For HSA Receipt Savers

I believe you can split your HSA balance across multiple HSA custodians. In your situation I would be really tempted to keep the current account open with just a minimum balance to maintain access to all those electronic records.

I might have misspoken here. My current HSA custodian/administrator is JP Chase Morgan, which is transferring its administrator duties and accounts to HSA Bank. I believe the final details of this transfer will occur in June 2015 for account holders. I would hope that all electronic records and management tools transfer seamlessly. But one never knows until the ink is dried.

Last year was our first year with an HSA, but I decided to pay our routine medical bills with the HSA as we incurred the expenses. If we had a single multiple thousand dollar catastrophic expense, I might consider deferring that payment, but for little routine expenses saving, scanning, and spreadsheeting [-]dryer sheets[/-] medical receipts is just not how I want to spend my retirement. I remember the pain of managing capital gain tax lots when I had mutual fund dividends directly reinvested, and I also have a variety of illegible faded receipts originally saved for warranties. Add in the problems of the DW trying to figure out what to do with old receipts after I pass, our current low tax bracket, and it just does not seem worth it for me.
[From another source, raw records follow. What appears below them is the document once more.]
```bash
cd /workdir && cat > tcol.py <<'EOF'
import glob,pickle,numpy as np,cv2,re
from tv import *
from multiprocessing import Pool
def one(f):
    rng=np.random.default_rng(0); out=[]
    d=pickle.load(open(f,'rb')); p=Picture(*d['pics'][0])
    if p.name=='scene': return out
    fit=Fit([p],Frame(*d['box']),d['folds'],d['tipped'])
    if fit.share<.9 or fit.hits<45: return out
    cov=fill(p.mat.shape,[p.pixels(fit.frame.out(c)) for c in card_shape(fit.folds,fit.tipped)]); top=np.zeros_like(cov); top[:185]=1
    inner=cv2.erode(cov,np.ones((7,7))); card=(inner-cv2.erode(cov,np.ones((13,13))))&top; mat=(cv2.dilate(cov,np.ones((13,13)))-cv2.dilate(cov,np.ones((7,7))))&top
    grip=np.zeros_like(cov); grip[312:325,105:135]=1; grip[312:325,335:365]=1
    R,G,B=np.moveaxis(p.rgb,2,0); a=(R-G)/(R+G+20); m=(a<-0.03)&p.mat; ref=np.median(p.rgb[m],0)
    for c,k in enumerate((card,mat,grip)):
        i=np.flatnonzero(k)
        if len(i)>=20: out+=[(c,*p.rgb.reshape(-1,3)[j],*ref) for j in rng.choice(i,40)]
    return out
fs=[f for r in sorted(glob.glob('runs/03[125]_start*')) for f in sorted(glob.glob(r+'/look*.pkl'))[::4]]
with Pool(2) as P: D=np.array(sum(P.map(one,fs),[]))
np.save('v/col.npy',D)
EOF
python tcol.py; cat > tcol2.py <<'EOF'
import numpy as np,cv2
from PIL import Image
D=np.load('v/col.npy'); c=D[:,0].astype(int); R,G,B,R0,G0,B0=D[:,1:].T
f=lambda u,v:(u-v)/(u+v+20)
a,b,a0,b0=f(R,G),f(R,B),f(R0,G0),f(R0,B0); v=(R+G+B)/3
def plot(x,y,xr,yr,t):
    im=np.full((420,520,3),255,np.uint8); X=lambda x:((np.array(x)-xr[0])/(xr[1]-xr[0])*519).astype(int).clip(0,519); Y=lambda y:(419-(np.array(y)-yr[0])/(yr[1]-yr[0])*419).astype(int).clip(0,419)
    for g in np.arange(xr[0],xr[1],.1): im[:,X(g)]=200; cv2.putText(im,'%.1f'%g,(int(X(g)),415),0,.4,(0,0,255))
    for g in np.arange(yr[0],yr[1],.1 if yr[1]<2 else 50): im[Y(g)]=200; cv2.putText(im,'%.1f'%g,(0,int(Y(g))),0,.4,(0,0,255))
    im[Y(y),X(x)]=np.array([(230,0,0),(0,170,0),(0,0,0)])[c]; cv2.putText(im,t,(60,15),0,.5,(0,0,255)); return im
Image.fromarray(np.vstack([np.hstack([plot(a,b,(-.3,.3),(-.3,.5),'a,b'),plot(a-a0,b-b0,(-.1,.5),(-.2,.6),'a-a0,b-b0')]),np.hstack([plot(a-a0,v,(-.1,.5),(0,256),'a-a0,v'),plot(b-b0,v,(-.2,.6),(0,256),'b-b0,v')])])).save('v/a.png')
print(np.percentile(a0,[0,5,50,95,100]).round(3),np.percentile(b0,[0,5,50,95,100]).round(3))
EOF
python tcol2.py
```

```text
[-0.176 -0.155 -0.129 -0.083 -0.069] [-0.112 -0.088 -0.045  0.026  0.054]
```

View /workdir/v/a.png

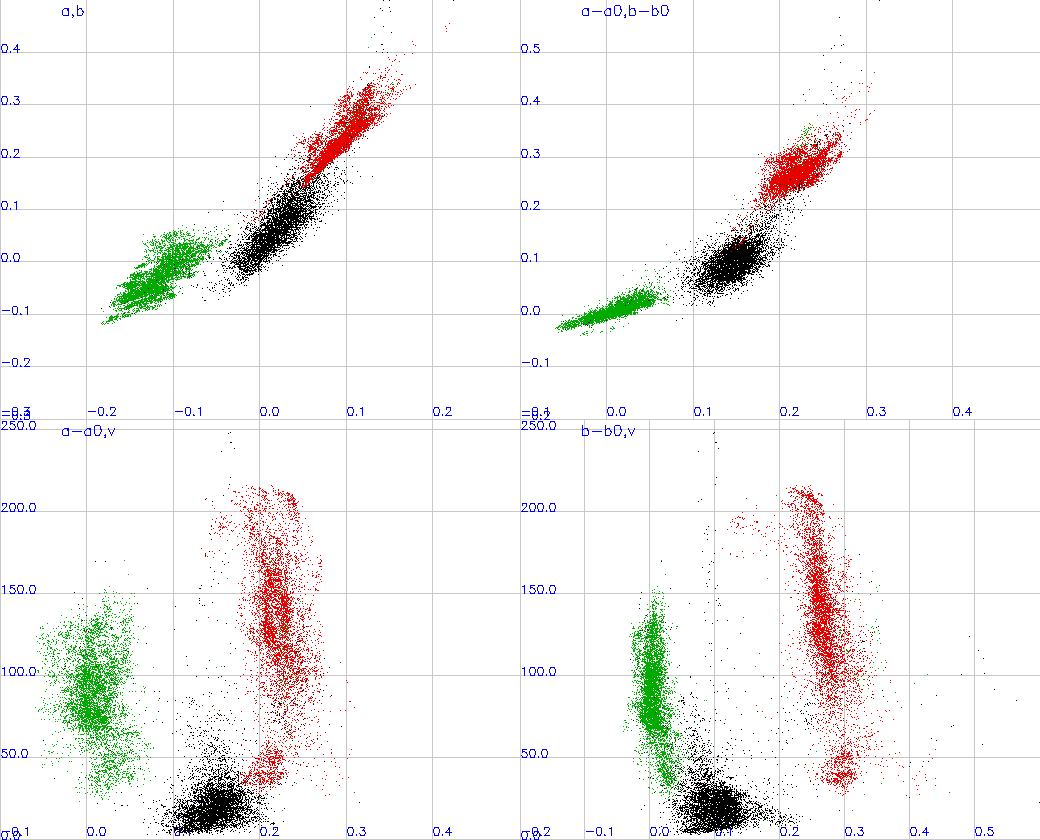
This is what is really driving me to start gradually paying qualified medical expenses from my HSA, especially since I think we will likely overfund the accounts, unless we're zapped by catastrophic illnesses or medical/dental problems not covered by our very good insurance coverage. I want to get it down to a manageable level so I'm hoping to reimburse myself for all of the qualified medical expenses we incurred in 2008 by the end of next week. It's not really that difficult for me to do this with Chase's Healthcare Spending Manager online tool, which I hope carries over to HSA Bank, the new custodian/administrator. If I don't do this and I predecease my wife, this would be a major headache for her.
 
> This is what is really driving me to start gradually paying qualified medical expenses from my HSA, especially since I think we will likely overfund the accounts

I don't know. There are a number of ways to spend money in an HSA even if you (or your spouse) have no records of previous medical expenses to use up:

- current year qualified medical expenses
- Medicare and other health care coverage if you were 65 or older

Worst case you can withdrawal money from an HSA after age 65 just like it's in an IRA - you pay regular taxes on the withdrawal. And there is no RMD requirement.

And since HSAs are a way to get money into an tax advantaged account even when you have no earned income, it's a pretty good deal.

The only downside I see is that if the HSA is inherited by a non-spouse it's counted as just a regular asset ("The fair market value of the HSA becomes taxable to the beneficiary in the year in which you die").

Publication 969 (2013), Health Savings Accounts and Other Tax-Favored Health Plans
 
I might have misspoken here. My current HSA custodian/administrator is JP Chase Morgan, which is transferring its administrator duties and accounts to HSA Bank. I believe the final details of this transfer will occur in June 2015 for account holders. I would hope that all electronic records and management tools transfer seamlessly. But one never knows until the ink is dried.
You've probably already done this but it's not a bad time to make sure you have up to date backup records.